Выступал против повсеместного образования народа и известный русский мыслитель К. Н. Леонтьев. Угрозу национальной самобытности он видел в стремлении, как он считал, навязать грамотность крестьянству. Считая, что русская интеллигенция под влиянием западных идей, проникших в общество благодаря распространению знаний, утратила свои корни, обезличилась, он все надежды на будущее связывал с русским народом. В полемическом задоре он писал, шокируя читателя: «Да! В России еще много безграмотных людей; в России много еще того, что зовут «варварством». И это наше счастье, а не горе. Не ужасайтесь, прошу вас; я хочу сказать только, что наш безграмотный народ более, чем мы, хранитель народной физиономии, без которой не может создаться своеобразная цивилизация. <…> Мое общее заключение не безусловное против грамотности, а против поспешного и тем более против обязательного обучения. <…> (иначе грозит потеря) народного своеобразия, без которого, по-моему, великому народу не стоит и жить. <…> Тех же, которые не согласятся, что национальность может быть, а у славян и должна быть пока сама себе целью, я попрошу согласиться хотя с тем, что грамотность уже сама себе целью никак не может быть…»32

Споры о народном образовании дают ключ к раскрытию всей проблемы в целом. Образование, как оно понималось в России, может быть грозным оружием, приносить не только пользу, но и страшный вред. В его основании должно находиться нравственное воспитание, сохранение национального начала, только в этом случае оно принесет пользу государству, что и есть его конечная цель.

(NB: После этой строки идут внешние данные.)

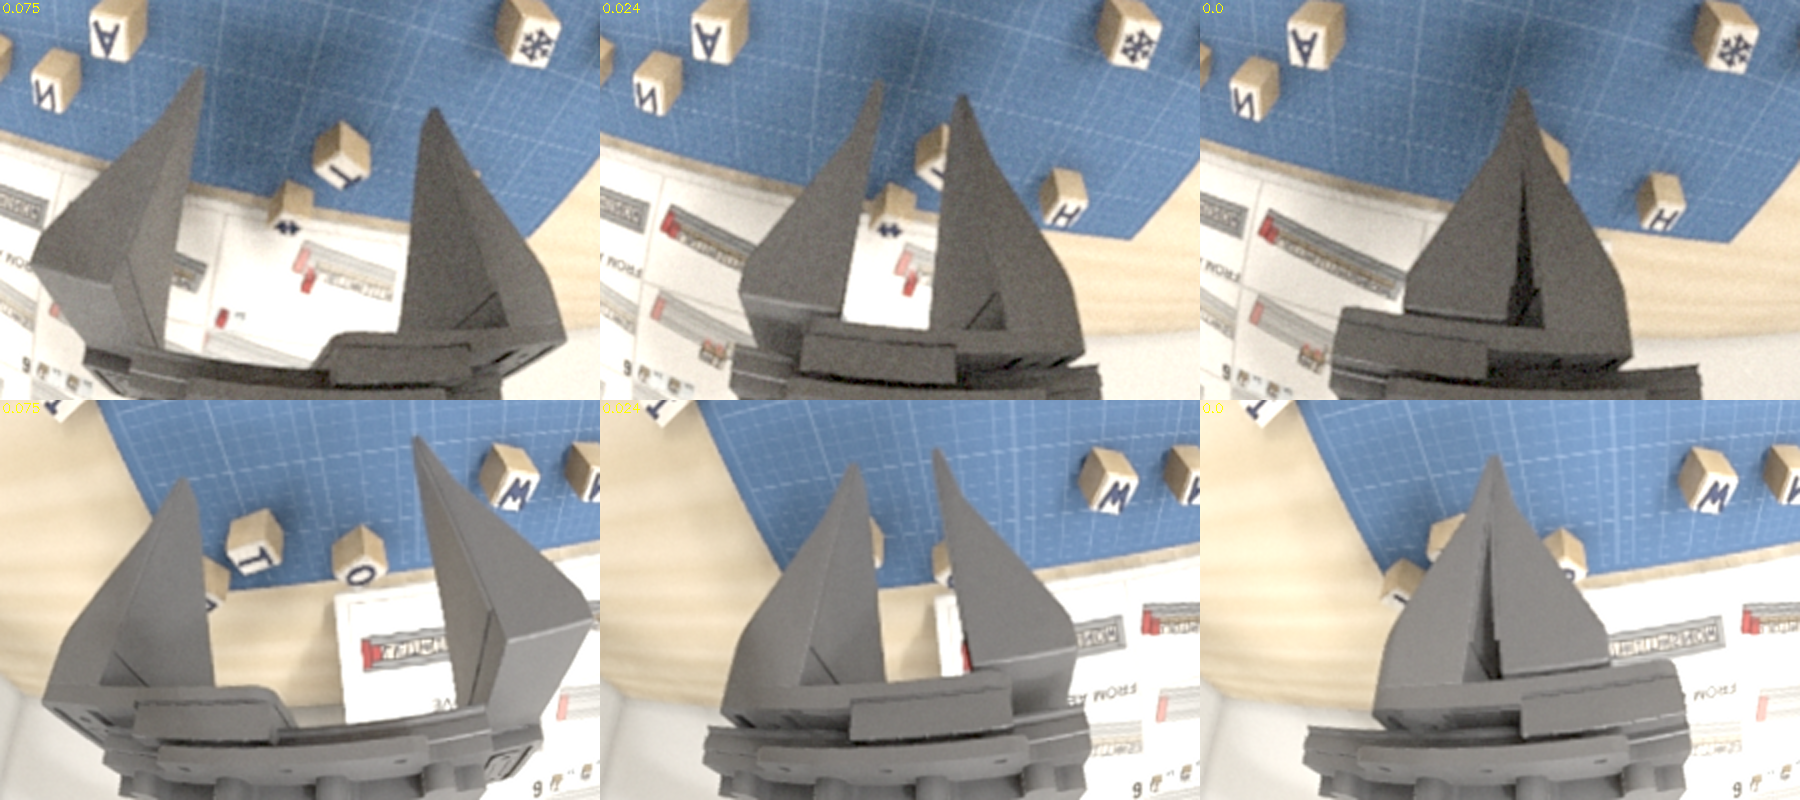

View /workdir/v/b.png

Вернемся в начало XVIII в. Возможность в этот период быстро и с наименьшими усилиями дать образование – отправиться туда, где сам царь получал главные уроки, – в Европу. Так, уже в конце XVII в. 50 человек посылаются за границу: 28 в Италию, главным образом в Венецию, 22 в Англию и Голландию. Правительство не только поощряло такие поездки, но и субсидировало их, нередко силой принуждало ехать, а главное, всегда готово было простить провинившихся. Известны случаи, когда попавшие в чуждую среду русские дворяне вместо знаний и умений искали лишь развлечений, находя их в пьянстве, разврате и непристойном поведении. Многие потом боялись вернуться, опасаясь расплаты. Петр личными указами призывал домой таких заблудших сынов отечества, обещая им прощение, всяческую помощь и даже награды «жалованьем и домами»33.

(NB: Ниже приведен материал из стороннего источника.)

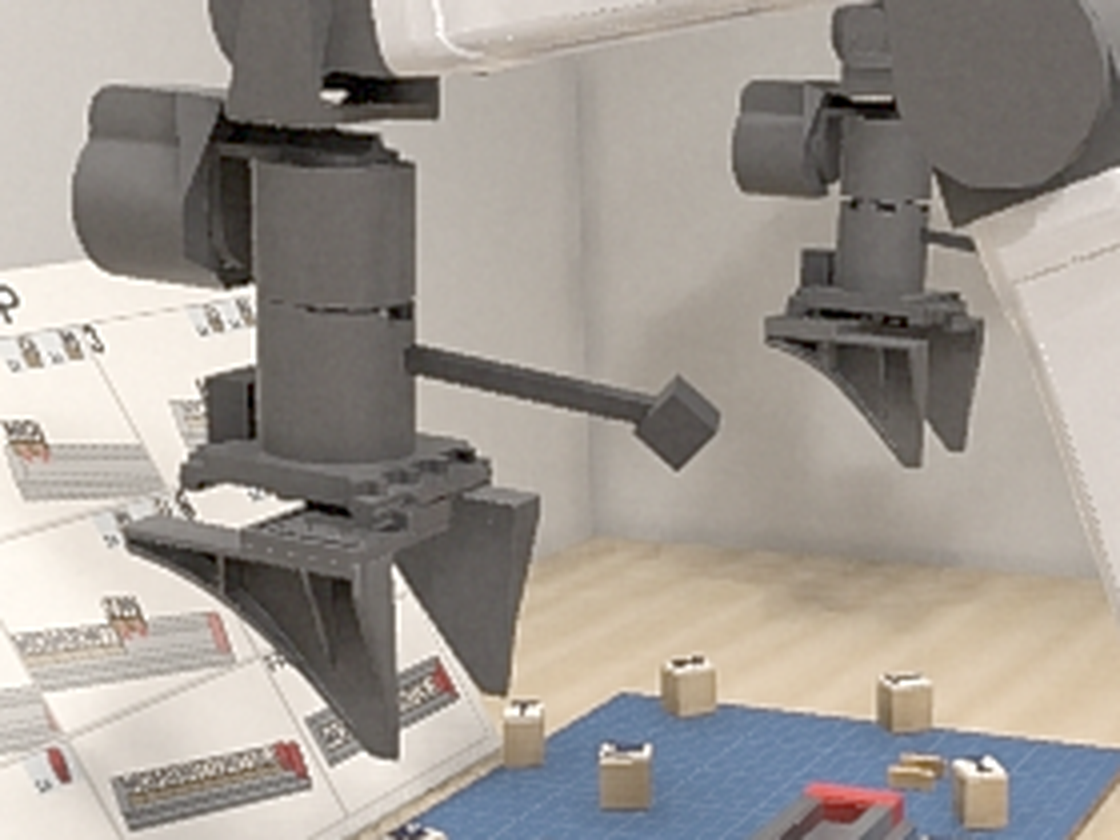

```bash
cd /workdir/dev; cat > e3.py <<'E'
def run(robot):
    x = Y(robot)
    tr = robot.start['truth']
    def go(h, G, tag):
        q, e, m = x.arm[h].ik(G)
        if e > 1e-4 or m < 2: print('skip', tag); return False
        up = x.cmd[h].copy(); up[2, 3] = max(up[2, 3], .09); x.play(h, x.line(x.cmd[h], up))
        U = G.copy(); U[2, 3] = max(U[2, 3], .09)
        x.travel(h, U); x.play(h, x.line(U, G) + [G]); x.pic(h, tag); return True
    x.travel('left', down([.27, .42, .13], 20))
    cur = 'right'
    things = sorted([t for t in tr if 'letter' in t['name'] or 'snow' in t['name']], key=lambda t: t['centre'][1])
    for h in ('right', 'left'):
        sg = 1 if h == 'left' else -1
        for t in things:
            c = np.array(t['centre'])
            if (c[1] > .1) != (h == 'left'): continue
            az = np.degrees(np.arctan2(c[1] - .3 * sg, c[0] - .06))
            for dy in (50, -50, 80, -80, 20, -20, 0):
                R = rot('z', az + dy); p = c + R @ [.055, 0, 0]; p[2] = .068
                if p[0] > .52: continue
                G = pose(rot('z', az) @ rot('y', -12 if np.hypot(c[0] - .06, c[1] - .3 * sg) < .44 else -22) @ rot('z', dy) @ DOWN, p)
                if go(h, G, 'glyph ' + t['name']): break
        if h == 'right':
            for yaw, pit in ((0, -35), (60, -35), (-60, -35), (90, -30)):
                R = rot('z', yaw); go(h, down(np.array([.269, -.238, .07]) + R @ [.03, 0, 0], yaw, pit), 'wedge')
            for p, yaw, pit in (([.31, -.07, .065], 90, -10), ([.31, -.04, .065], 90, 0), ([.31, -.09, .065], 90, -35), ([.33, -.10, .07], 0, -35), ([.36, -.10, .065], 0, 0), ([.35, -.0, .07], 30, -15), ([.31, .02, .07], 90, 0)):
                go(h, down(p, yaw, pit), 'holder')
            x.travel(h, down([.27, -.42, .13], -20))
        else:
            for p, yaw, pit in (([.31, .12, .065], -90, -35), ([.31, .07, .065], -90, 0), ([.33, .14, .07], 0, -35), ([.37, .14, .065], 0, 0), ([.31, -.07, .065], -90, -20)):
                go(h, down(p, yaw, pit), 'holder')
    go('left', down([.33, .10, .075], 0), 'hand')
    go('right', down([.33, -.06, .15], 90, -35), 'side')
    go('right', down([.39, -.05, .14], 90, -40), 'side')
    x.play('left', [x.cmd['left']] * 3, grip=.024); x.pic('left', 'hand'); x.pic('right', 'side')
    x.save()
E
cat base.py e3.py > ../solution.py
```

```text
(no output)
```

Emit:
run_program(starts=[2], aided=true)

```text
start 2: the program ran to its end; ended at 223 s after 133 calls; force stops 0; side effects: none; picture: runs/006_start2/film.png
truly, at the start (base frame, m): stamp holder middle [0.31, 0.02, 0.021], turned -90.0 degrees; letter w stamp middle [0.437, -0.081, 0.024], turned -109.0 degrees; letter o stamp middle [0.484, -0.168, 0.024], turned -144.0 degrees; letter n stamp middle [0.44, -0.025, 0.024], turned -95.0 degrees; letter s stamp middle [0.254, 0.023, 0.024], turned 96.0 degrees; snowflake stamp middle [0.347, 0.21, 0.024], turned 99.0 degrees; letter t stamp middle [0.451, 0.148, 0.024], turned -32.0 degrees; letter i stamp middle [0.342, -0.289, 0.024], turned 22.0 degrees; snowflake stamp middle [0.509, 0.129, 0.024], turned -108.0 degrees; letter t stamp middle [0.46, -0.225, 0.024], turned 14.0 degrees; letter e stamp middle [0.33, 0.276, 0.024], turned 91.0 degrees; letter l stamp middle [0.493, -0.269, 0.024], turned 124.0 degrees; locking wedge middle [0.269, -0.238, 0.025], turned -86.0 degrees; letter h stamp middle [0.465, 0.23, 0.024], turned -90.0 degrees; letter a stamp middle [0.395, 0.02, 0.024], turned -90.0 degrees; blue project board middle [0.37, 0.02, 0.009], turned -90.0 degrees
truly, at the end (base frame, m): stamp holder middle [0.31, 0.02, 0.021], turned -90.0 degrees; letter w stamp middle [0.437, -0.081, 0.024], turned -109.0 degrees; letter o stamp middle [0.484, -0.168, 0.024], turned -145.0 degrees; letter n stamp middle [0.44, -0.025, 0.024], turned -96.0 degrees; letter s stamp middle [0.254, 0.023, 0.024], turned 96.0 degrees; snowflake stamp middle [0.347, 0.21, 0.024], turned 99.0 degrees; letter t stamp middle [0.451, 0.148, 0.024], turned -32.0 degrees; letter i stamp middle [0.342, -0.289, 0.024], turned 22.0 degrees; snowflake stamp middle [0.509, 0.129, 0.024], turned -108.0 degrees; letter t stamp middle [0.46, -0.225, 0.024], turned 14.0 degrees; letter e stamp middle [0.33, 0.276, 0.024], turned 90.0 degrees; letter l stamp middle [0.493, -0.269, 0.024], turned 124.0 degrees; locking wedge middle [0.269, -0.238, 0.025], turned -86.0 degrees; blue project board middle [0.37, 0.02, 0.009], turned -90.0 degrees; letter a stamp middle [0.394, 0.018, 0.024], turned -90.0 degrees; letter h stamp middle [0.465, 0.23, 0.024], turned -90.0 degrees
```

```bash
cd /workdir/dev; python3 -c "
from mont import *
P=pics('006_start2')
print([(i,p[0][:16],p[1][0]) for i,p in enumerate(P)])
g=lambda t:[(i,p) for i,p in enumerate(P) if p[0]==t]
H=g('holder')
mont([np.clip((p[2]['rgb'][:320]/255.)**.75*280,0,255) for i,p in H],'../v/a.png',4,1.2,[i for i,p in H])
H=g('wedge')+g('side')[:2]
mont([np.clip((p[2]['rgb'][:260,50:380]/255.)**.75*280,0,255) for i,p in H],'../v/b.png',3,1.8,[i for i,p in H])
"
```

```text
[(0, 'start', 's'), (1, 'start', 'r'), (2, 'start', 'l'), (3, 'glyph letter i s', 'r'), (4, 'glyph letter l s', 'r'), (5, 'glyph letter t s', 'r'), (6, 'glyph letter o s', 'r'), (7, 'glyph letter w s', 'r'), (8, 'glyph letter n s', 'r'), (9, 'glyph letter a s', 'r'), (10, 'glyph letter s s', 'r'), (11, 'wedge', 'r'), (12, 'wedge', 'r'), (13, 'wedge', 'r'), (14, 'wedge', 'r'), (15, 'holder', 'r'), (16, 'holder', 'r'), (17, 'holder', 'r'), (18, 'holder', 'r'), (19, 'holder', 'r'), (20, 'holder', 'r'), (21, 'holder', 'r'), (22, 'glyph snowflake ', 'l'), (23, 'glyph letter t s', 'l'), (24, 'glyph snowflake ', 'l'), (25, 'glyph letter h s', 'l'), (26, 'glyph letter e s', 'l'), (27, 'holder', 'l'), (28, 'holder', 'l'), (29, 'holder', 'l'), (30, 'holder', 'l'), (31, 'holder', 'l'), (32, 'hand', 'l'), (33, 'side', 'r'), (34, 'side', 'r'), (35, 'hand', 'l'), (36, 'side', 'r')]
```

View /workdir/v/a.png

Однако не стоит представлять эти поездки исключительно в комическом виде, как они нередко изображаются. От них было много пользы, многие русские государственные деятели, ученые и педагоги того времени, трудившиеся на благо отечества, получили основы образования, обучаясь за государственный счет за границей. Среди них русский историк, крупный государственный деятель, организатор и руководитель горнозаводских школ на Урале, человек не только в теории, но и на практике много сделавший для распространения просвещения в России В. Н. Татищев, видный церковный и общественный деятель Феофан Прокопович, вице-президент Святейшего синода, сподвижник Петра I, ратовавший за внедрение светских дисциплин в духовных учебных заведениях, и чуть в более поздний период основатель Московского университета М. В. Ломоносов. Попадая на добрую почву, заграничное образование давало добрые плоды, а усвоенный опыт позволял развивать и усовершенствовать систему российского образования.